Twerk Alert! Or possibly: Twerp alert! That was the month… December

Rebecca Dalton

by Rebecca Dalton

Ada Hegerberg has become the first recipient of the women’s Ballon d’Or – the highest honour in football. But her achievement was marred somewhat when the award ceremony’s host, DJ Martin Solveig, asked her at the very moment she collected the trophy if she knew “how to twerk”. Hegerberg said a firm “no” and walked off stage.

The stunned reaction of some audience members has been described as “straight to GIF.” Solveig apologised and Hegerberg – an object lesson in graciousness throughout – was understanding.

Twitter was less lenient and erupted in righteous anger. Solveig must have wondered if he had any sort of a career left.

In an excellent piece in The Guardian Marina Hyde pointed out that Solveig’s apology fell under what she called the “this-is-not-who-I-am defence.”

The phrase seems to be a close cousin of the “misunderstanding” and “quoted out of context.” Not forgetting their embarrassing uncle “only banter.”

As Hyde writes: “[It] gets a lot of run-outs these days, as camera-phones catch non-racist people being racist on buses, non-homophobic people screaming abuse at gay people outside a nightclub, or any of the other variants that increasingly adorn the age. The point is: this is not who they are.

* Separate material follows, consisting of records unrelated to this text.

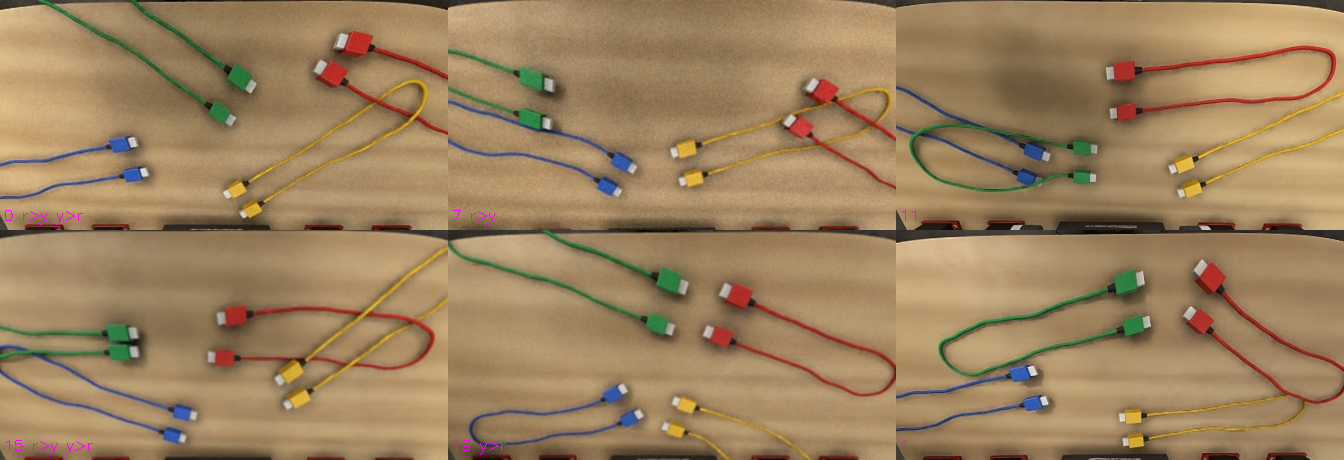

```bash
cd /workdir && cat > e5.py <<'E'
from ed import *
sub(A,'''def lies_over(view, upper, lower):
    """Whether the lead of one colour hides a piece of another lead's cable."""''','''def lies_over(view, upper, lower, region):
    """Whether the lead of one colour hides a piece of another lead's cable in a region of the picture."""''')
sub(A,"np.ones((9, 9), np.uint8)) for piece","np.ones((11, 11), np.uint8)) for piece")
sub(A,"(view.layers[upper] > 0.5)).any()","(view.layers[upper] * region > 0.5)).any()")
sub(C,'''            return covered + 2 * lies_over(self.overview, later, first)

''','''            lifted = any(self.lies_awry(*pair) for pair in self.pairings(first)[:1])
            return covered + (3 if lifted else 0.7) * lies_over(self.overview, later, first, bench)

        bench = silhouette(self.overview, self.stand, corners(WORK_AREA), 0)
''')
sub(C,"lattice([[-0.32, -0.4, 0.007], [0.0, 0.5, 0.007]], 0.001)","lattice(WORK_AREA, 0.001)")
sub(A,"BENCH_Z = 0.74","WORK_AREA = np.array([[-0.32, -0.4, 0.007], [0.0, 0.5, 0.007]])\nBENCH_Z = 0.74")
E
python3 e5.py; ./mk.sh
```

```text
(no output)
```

Very occasionally, the person saying the thing is saying it on a stage, in front of a large audience and multiple television cameras and is deploying remarks they have worked out in advance. But this, too, is not who those people are.”

Now, back to the defence: Solveig had also asked the male winner Luka Modric to dance. If he’d asked Hegerberg if she could waltz say, I don’t think it would have even caused a ripple. He says it was a language problem – he seems to be arguing that he didn’t realise the very sexual nature of the “twerk.”

I’d be useless on a jury. But in this month of goodwill to all men, shall we give him the benefit of the doubt? And reflect that possibly more important, and more “this is definitely what football is,” could be the fact that the Ballon d’Or has been presented since 1956 and it’s only this year that anyone thought to introduce a women’s award.

One Comment

    Eugene Murray

    Yep..
    A ‘twerp’ is right!
    Perhaps if we remembered the women’s England team touring USA in the early part of the last century?